Here is a simple example of calculating GHG emissions from energy use:

1. Determine the source of energy used by the organization, such as natural gas, electricity, and fuels.
2. Obtain the emissions factors for each source of energy, which are usually provided by the relevant authorities or available in publicly accessible databases.
3. Calculate the total GHG emissions by multiplying the emissions factors by the energy consumption data. For example, if the organization used 10,000 kWh of electricity, and the emissions factor for electricity is 0.5 kg CO2e/kWh, then the GHG emissions from electricity would be: 10,000 x 0.5 = 5,000 kg CO2e.
4. Repeat this calculation for all sources of energy used by the organization.
5. Add up the GHG emissions from all sources to get the total GHG emissions from energy use.

This is just a simple example, and the actual calculation process may be more complex, depending on the scope and complexity of the GHG inventory. It is important to use relevant methodologies, data, and tools to ensure the accuracy and consistency of the GHG inventory.

sample of Emissions factors

Emissions factors are used in GHG inventory calculations to estimate the amount of emissions or removals of a certain GHG caused by a specific activity or process.
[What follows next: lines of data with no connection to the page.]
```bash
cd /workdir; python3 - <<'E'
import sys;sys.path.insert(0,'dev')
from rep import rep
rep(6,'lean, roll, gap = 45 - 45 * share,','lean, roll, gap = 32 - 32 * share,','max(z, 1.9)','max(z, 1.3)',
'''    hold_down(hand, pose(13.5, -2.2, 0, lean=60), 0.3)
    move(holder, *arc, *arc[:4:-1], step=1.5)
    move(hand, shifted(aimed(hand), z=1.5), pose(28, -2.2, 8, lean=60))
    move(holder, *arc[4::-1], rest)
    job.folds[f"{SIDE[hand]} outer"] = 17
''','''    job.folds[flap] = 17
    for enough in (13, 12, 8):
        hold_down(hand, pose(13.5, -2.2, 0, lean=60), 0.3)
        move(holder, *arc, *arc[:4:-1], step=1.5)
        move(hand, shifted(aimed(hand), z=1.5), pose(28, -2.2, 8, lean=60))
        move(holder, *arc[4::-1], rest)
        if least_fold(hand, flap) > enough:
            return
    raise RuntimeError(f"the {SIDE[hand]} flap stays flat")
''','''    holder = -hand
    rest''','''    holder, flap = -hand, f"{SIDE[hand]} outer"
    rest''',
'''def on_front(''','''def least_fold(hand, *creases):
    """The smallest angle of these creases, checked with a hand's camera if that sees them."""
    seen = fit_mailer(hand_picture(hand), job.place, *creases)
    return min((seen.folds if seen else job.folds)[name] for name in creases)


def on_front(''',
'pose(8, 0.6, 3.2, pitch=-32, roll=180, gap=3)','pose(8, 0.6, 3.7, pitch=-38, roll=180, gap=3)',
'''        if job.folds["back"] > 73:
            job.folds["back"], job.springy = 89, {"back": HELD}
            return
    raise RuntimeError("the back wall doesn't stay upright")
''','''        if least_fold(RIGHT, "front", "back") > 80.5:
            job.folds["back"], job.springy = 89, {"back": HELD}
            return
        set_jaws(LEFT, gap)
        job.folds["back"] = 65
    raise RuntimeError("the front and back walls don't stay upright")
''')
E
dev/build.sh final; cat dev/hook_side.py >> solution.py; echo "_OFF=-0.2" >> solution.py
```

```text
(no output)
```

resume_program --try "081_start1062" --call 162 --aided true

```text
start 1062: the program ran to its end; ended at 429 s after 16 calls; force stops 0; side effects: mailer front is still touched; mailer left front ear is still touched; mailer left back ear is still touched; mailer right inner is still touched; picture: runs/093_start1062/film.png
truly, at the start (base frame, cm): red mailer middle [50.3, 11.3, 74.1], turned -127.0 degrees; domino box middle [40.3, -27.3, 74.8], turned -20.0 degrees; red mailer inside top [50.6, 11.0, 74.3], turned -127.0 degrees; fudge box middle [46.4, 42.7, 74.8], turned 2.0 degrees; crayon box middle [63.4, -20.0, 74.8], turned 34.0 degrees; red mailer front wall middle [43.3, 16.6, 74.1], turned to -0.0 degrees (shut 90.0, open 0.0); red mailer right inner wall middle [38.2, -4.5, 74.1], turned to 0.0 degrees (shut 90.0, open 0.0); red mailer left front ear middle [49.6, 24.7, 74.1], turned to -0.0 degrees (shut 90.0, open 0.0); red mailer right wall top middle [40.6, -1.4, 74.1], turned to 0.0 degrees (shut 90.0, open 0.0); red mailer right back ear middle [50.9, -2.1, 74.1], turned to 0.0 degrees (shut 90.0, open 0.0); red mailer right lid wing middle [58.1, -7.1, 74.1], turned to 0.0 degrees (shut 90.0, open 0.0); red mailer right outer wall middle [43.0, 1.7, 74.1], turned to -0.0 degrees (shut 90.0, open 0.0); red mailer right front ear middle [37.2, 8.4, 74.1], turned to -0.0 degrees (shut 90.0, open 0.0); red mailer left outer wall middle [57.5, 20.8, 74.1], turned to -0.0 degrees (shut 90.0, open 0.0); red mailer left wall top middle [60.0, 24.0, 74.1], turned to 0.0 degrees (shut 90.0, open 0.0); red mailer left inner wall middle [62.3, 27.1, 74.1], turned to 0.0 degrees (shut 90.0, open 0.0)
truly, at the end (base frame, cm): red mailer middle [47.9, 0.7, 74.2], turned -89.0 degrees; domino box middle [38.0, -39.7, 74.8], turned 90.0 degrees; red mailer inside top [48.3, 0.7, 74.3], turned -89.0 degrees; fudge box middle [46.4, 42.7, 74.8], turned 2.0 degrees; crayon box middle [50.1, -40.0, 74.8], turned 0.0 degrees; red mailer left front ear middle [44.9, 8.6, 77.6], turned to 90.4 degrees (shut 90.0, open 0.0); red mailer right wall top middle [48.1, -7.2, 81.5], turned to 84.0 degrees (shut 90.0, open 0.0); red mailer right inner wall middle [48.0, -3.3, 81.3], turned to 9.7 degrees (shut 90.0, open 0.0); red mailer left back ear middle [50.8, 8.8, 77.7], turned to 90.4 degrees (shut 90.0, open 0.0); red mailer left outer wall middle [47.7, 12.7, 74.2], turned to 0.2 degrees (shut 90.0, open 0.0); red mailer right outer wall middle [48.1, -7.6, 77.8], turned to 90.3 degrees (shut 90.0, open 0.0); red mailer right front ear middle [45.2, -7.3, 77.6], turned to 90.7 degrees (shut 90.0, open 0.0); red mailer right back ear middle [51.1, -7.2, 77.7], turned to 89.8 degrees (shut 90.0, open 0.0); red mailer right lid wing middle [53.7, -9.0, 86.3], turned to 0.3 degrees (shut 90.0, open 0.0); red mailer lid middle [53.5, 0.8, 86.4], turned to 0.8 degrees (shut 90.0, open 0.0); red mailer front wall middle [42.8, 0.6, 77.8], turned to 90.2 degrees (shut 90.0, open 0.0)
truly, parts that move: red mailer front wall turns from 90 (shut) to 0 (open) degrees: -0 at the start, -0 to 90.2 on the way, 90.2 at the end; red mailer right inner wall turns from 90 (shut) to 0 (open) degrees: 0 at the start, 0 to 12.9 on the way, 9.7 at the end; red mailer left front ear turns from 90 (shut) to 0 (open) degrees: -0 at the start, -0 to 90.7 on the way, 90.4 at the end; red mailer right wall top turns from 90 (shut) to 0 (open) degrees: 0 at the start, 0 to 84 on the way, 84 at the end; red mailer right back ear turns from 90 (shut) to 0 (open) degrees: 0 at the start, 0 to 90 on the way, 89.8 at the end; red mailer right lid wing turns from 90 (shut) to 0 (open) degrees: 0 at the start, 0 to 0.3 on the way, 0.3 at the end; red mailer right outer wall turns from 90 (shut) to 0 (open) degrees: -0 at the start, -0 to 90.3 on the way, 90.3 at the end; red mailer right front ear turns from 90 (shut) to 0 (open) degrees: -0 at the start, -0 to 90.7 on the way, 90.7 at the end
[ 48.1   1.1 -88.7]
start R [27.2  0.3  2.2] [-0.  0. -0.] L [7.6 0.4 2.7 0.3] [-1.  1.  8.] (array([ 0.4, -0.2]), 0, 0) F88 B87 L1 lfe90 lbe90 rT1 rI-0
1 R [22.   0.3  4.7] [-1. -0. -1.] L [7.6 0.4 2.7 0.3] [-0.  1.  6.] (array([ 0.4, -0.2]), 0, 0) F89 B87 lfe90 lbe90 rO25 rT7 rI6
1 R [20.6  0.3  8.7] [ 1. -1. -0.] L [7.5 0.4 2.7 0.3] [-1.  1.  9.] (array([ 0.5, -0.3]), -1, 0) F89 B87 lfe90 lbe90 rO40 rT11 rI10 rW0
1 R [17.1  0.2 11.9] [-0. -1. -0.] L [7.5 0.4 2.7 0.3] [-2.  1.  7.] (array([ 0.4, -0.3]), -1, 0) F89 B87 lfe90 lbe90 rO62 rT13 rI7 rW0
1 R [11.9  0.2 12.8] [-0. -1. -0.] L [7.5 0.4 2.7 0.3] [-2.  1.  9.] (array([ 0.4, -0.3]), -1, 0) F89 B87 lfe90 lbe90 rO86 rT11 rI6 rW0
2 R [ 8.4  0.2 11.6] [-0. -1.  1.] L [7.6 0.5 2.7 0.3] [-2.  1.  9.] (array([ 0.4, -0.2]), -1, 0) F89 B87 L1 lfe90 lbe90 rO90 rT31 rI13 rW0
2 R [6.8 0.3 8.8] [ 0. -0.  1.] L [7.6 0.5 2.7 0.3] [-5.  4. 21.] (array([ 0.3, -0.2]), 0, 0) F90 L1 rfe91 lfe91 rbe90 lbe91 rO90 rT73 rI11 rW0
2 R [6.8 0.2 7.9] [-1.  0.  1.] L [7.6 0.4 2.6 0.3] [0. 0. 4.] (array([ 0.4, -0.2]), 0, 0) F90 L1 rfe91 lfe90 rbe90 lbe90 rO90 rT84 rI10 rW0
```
For example, the emissions factor for CO2 emissions from the combustion of coal can be used to calculate the CO2 emissions from a coal-fired power plant.

A sample emissions factor for CO2 emissions from the combustion of coal:

• CO2 emissions factor (kg CO2 per unit of energy produced) = 0.955 kg CO2/kWh

The emissions factor can be used to estimate the CO2 emissions from the coal-fired power plant by multiplying the emissions factor by the amount of energy produced by the plant:

• CO2 emissions (kg) = Emissions factor (kg CO2 per unit of energy produced) * Energy produced (kWh)

For example:

• CO2 emissions (kg) = 0.955 kg CO2/kWh * 100,000 kWh = 95,500 kg CO2

where to find Emissions factors?

Emissions factors can be found in various sources, including:

1. Government agencies: National or local governments may provide emissions factors for specific industries, regions, or countries.
2. Industry associations: Trade organizations may provide emissions factors for their specific industries.
3. Research reports: Emissions factors can be found in academic and industry research reports, which may be published in journals or available online.
4. GHG protocols: International GHG protocols, such as the GHG Protocol, often provide default emissions factors for various sectors and activities.
5. Emissions databases: There are several online databases that provide emissions factors, such as the European Pollutant Release and Transfer Register (E-PRTR) and the Emissions Database for Global Atmospheric Research (EDGAR).

It is important to use relevant and up-to-date emissions factors, which are specific to the geographical location and conditions of the operations being studied.